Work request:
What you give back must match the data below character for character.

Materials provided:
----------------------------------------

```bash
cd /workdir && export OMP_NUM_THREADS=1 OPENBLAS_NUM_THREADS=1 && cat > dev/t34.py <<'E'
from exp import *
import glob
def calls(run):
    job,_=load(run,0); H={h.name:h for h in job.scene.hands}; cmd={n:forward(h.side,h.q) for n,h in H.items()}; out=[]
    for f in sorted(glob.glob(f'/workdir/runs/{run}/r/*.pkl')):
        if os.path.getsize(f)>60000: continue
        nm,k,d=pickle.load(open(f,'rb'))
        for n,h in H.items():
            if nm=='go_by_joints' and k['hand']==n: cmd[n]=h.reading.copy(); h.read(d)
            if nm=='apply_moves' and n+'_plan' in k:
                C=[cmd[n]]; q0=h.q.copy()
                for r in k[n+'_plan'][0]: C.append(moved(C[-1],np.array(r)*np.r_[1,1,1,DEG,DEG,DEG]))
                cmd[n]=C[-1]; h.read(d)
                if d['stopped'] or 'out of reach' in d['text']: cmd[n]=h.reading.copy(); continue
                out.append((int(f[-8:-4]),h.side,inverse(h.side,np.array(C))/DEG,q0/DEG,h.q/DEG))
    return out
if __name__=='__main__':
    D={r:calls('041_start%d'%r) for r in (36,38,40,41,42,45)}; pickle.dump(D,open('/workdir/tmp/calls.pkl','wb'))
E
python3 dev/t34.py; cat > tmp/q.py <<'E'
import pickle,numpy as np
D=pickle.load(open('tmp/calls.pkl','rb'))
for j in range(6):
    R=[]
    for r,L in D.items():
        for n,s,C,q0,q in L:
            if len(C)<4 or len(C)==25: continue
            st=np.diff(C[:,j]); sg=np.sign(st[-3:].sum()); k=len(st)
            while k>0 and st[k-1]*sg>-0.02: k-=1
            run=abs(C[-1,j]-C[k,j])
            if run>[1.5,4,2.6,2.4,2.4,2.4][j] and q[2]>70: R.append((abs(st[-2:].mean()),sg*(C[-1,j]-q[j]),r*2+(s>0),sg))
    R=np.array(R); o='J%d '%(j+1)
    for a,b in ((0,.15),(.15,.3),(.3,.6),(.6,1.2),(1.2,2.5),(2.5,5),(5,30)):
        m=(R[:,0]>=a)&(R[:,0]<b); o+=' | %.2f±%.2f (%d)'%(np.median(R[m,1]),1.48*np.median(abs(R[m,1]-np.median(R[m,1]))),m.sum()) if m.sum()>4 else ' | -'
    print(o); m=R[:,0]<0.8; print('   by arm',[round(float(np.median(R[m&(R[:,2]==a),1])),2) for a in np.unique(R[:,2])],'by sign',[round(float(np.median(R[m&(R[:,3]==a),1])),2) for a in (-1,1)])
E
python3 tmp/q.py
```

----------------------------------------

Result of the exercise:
```bash
cd /workdir && export OMP_NUM_THREADS=1 OPENBLAS_NUM_THREADS=1 && cat > dev/t34.py <<'E'
from exp import *
import glob
def calls(run):
    job,_=load(run,0); H={h.name:h for h in job.scene.hands}; cmd={n:forward(h.side,h.q) for n,h in H.items()}; out=[]
    for f in sorted(glob.glob(f'/workdir/runs/{run}/r/*.pkl')):
        if os.path.getsize(f)>60000: continue
        nm,k,d=pickle.load(open(f,'rb'))
        for n,h in H.items():
            if nm=='go_by_joints' and k['hand']==n: cmd[n]=h.reading.copy(); h.read(d)
            if nm=='apply_moves' and n+'_plan' in k:
                C=[cmd[n]]; q0=h.q.copy()
                for r in k[n+'_plan'][0]: C.append(moved(C[-1],np.array(r)*np.r_[1,1,1,DEG,DEG,DEG]))
                cmd[n]=C[-1]; h.read(d)
                if d['stopped'] or 'out of reach' in d['text']: cmd[n]=h.reading.copy(); continue
                out.append((int(f[-8:-4]),h.side,inverse(h.side,np.array(C))/DEG,q0/DEG,h.q/DEG))
    return out
if __name__=='__main__':
    D={r:calls('041_start%d'%r) for r in (36,38,40,41,42,45)}; pickle.dump(D,open('/workdir/tmp/calls.pkl','wb'))
E
python3 dev/t34.py; cat > tmp/q.py <<'E'
import pickle,numpy as np
D=pickle.load(open('tmp/calls.pkl','rb'))
for j in range(6):
    R=[]
    for r,L in D.items():
        for n,s,C,q0,q in L:
            if len(C)<4 or len(C)==25: continue
            st=np.diff(C[:,j]); sg=np.sign(st[-3:].sum()); k=len(st)
            while k>0 and st[k-1]*sg>-0.02: k-=1
            run=abs(C[-1,j]-C[k,j])
            if run>[1.5,4,2.6,2.4,2.4,2.4][j] and q[2]>70: R.append((abs(st[-2:].mean()),sg*(C[-1,j]-q[j]),r*2+(s>0),sg))
    R=np.array(R); o='J%d '%(j+1)
    for a,b in ((0,.15),(.15,.3),(.3,.6),(.6,1.2),(1.2,2.5),(2.5,5),(5,30)):
        m=(R[:,0]>=a)&(R[:,0]<b); o+=' | %.2f±%.2f (%d)'%(np.median(R[m,1]),1.48*np.median(abs(R[m,1]-np.median(R[m,1]))),m.sum()) if m.sum()>4 else ' | -'
    print(o); m=R[:,0]<0.8; print('   by arm',[round(float(np.median(R[m&(R[:,2]==a),1])),2) for a in np.unique(R[:,2])],'by sign',[round(float(np.median(R[m&(R[:,3]==a),1])),2) for a in (-1,1)])
E
python3 tmp/q.py
```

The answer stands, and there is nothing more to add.